This paper describes the design and performance of a new compact high-speed X-ray beam chopper using laser scanner technology that can be phase locked to the temporal structure of the APS storage ring. In addition, as part of the performance test, a laser pulse was synchronized to the temporal ring structure transmitted through the beam chopper. The ability to phase lock the beam chopper and the synchronization of the laser pulse demonstrates that experiments with time resolution approaching the achievable limit at the APS are possible.

2. High-speed beam-chopper description

The design for this new compact X-ray beam chopper is based upon a commercial high-speed air-bearing laser scanner available from Speedring Systems Inc. of Rochester Hills, Michigan. This beam chopper can be mounted in any orientation and translated or rotated while in operation provided that the translational acceleration does not exceed 0.5g and the slew rate is less than 2 rad s−1. However, the rotation axis cannot be tilted while the beam chopper is in motion because the centrifugal force would damage the air-bearing structure. The manufacturer specifies the operational lifetime of the air bearing as 5000 start-and-stops.

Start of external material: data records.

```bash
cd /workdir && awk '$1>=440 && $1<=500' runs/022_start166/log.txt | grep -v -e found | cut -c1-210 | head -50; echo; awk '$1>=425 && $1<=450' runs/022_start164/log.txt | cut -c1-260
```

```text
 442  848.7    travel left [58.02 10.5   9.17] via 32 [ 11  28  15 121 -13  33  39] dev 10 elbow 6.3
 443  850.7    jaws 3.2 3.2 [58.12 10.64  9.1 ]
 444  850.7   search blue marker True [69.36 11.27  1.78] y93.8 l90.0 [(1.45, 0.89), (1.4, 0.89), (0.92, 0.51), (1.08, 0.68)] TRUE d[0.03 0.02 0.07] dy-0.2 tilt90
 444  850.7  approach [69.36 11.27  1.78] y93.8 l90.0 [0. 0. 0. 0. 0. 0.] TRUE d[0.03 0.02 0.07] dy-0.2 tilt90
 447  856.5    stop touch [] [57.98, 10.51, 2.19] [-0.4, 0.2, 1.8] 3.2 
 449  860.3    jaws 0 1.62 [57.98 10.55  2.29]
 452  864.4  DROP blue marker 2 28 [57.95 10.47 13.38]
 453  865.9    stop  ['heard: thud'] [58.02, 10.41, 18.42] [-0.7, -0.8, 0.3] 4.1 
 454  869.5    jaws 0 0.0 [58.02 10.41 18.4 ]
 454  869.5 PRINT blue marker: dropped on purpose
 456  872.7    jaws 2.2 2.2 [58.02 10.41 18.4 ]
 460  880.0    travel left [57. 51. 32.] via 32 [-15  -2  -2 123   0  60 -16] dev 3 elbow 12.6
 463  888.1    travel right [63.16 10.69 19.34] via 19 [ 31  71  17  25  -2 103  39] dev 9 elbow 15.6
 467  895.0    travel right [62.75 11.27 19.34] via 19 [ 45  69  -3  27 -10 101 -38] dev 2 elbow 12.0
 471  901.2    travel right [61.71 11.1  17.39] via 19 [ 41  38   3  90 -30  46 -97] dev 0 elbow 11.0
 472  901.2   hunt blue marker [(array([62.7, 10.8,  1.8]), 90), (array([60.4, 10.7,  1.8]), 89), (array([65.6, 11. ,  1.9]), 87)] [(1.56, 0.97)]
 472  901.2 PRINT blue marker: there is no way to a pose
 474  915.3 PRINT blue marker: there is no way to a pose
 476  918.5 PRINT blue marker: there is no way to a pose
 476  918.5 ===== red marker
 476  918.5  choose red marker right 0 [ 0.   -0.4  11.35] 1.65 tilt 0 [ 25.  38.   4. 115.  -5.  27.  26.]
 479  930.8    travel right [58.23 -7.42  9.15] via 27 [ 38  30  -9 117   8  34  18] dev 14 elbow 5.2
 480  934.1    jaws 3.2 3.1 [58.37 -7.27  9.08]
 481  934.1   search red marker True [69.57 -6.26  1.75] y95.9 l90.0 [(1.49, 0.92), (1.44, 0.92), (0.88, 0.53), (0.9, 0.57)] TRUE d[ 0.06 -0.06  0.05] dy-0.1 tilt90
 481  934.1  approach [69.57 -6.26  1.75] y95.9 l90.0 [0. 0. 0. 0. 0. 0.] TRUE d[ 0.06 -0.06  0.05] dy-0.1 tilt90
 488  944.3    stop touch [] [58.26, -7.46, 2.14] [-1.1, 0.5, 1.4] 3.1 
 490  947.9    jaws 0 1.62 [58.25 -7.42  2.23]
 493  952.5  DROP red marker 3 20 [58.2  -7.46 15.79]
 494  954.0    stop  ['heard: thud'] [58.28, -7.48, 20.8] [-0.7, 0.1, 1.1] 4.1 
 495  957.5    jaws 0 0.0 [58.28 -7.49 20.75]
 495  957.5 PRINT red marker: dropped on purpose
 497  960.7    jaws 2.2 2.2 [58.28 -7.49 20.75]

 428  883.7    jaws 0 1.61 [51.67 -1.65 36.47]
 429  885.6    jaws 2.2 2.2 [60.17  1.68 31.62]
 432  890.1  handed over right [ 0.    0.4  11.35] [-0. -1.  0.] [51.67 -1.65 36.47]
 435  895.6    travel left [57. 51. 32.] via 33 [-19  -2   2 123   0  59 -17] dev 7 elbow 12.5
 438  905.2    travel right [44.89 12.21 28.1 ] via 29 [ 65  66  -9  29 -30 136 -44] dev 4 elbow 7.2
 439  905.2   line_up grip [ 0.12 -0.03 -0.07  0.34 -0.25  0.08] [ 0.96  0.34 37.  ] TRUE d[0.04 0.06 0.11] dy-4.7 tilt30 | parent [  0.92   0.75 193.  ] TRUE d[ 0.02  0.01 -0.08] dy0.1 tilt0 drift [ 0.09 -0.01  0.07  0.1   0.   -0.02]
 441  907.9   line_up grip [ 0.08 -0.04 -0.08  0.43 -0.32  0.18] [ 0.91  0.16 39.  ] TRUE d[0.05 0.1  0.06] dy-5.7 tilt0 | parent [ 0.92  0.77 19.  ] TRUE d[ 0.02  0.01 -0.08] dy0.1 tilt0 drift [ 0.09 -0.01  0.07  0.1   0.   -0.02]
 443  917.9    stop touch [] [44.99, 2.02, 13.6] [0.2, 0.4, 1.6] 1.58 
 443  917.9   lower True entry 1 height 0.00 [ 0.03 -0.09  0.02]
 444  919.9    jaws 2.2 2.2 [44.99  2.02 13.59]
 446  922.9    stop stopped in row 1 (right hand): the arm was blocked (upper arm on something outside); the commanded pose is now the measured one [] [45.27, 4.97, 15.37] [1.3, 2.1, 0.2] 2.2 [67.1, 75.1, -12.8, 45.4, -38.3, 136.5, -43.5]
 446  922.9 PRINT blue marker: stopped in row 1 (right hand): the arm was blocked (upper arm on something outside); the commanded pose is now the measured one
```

The beam chopper is illustrated in Fig. 1[link]. A compact cylindrical aluminium housing (diameter 99 mm, height 111 mm), sealed and filled with helium to 1 atm, contains the air-bearing shaft that forms the rotating component of the beam chopper. The shaft of the air bearing is a cylindrical rotor made of aluminium that flares into a 5 mm-thick disc. This disc is 50.8 mm in diameter and has a 1 mm-thick coating of nickel around the circumference. The nickel coating ensures an attenuation factor of 108 at 30 keV, the maximum X-ray energy planned for use with this beam chopper. A 0.5 mm-wide by 2.29 mm-tall slot (see Fig. 2[link]) was cut through the diameter of the rotor disc to form the opening window of the beam chopper. Both X-ray and visible-light beams may be transmitted through the beam chopper by using two different optical axes, separated by 19.8°, defined by two sets of windows provided on the housing (see Fig. 2[link]). One set of windows is made of BK-7 glass for visible-light transmission, and the other set is 0.23 mm-thick Be for X-ray transmission.

[Figure 1]
Figure 1
High-speed beam chopper showing the small size of the housing. The reader is looking at the two sets of windows within the housing. On the right-hand side of the housing is an optical encoder that supplies the optical feedback for the motor speed regulation. For the present model a small fan must be used to cool the aluminium housing.
[Figure 2]
Figure 2
Shape of the slot through the rotor disc is shown in the visible-light window. The keyhole shape was necessary for manufacturing ease in cutting the 0.51 mm-wide slot through the 50.8 mm-diameter of the rotor disc. The top of the key is not included in the 2.29 mm height dimension. A nickel coating covers the disc circumference.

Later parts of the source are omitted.